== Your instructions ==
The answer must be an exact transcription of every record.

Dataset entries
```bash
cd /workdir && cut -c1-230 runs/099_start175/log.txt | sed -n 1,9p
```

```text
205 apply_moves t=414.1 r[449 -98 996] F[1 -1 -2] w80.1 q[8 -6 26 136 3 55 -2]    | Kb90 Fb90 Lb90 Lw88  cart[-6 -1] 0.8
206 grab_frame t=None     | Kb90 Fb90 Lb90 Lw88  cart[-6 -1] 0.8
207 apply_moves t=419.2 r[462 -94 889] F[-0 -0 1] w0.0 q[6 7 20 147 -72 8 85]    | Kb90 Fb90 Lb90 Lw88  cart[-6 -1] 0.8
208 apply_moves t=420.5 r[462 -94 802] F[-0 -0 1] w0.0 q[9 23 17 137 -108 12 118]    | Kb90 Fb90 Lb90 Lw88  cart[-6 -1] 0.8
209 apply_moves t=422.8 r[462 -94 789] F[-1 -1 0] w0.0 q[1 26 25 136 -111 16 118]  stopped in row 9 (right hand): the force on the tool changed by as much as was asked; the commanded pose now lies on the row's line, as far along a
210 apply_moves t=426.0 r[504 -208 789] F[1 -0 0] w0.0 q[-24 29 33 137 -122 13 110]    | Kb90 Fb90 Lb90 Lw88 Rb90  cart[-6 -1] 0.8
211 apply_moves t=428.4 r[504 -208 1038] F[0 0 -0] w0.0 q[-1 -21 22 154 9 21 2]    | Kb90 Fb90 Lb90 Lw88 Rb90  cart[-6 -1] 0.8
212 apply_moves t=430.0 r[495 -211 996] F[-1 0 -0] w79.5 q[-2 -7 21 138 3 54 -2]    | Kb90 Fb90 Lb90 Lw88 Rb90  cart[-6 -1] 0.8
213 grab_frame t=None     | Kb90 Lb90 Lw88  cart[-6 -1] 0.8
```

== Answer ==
```bash
cd /workdir && cut -c1-230 runs/099_start175/log.txt | sed -n 1,9p
```

```text
205 apply_moves t=414.1 r[449 -98 996] F[1 -1 -2] w80.1 q[8 -6 26 136 3 55 -2]    | Kb90 Fb90 Lb90 Lw88  cart[-6 -1] 0.8
206 grab_frame t=None     | Kb90 Fb90 Lb90 Lw88  cart[-6 -1] 0.8
207 apply_moves t=419.2 r[462 -94 889] F[-0 -0 1] w0.0 q[6 7 20 147 -72 8 85]    | Kb90 Fb90 Lb90 Lw88  cart[-6 -1] 0.8
208 apply_moves t=420.5 r[462 -94 802] F[-0 -0 1] w0.0 q[9 23 17 137 -108 12 118]    | Kb90 Fb90 Lb90 Lw88  cart[-6 -1] 0.8
209 apply_moves t=422.8 r[462 -94 789] F[-1 -1 0] w0.0 q[1 26 25 136 -111 16 118]  stopped in row 9 (right hand): the force on the tool changed by as much as was asked; the commanded pose now lies on the row's line, as far along a
210 apply_moves t=426.0 r[504 -208 789] F[1 -0 0] w0.0 q[-24 29 33 137 -122 13 110]    | Kb90 Fb90 Lb90 Lw88 Rb90  cart[-6 -1] 0.8
211 apply_moves t=428.4 r[504 -208 1038] F[0 0 -0] w0.0 q[-1 -21 22 154 9 21 2]    | Kb90 Fb90 Lb90 Lw88 Rb90  cart[-6 -1] 0.8
212 apply_moves t=430.0 r[495 -211 996] F[-1 0 -0] w79.5 q[-2 -7 21 138 3 54 -2]    | Kb90 Fb90 Lb90 Lw88 Rb90  cart[-6 -1] 0.8
213 grab_frame t=None     | Kb90 Lb90 Lw88  cart[-6 -1] 0.8
```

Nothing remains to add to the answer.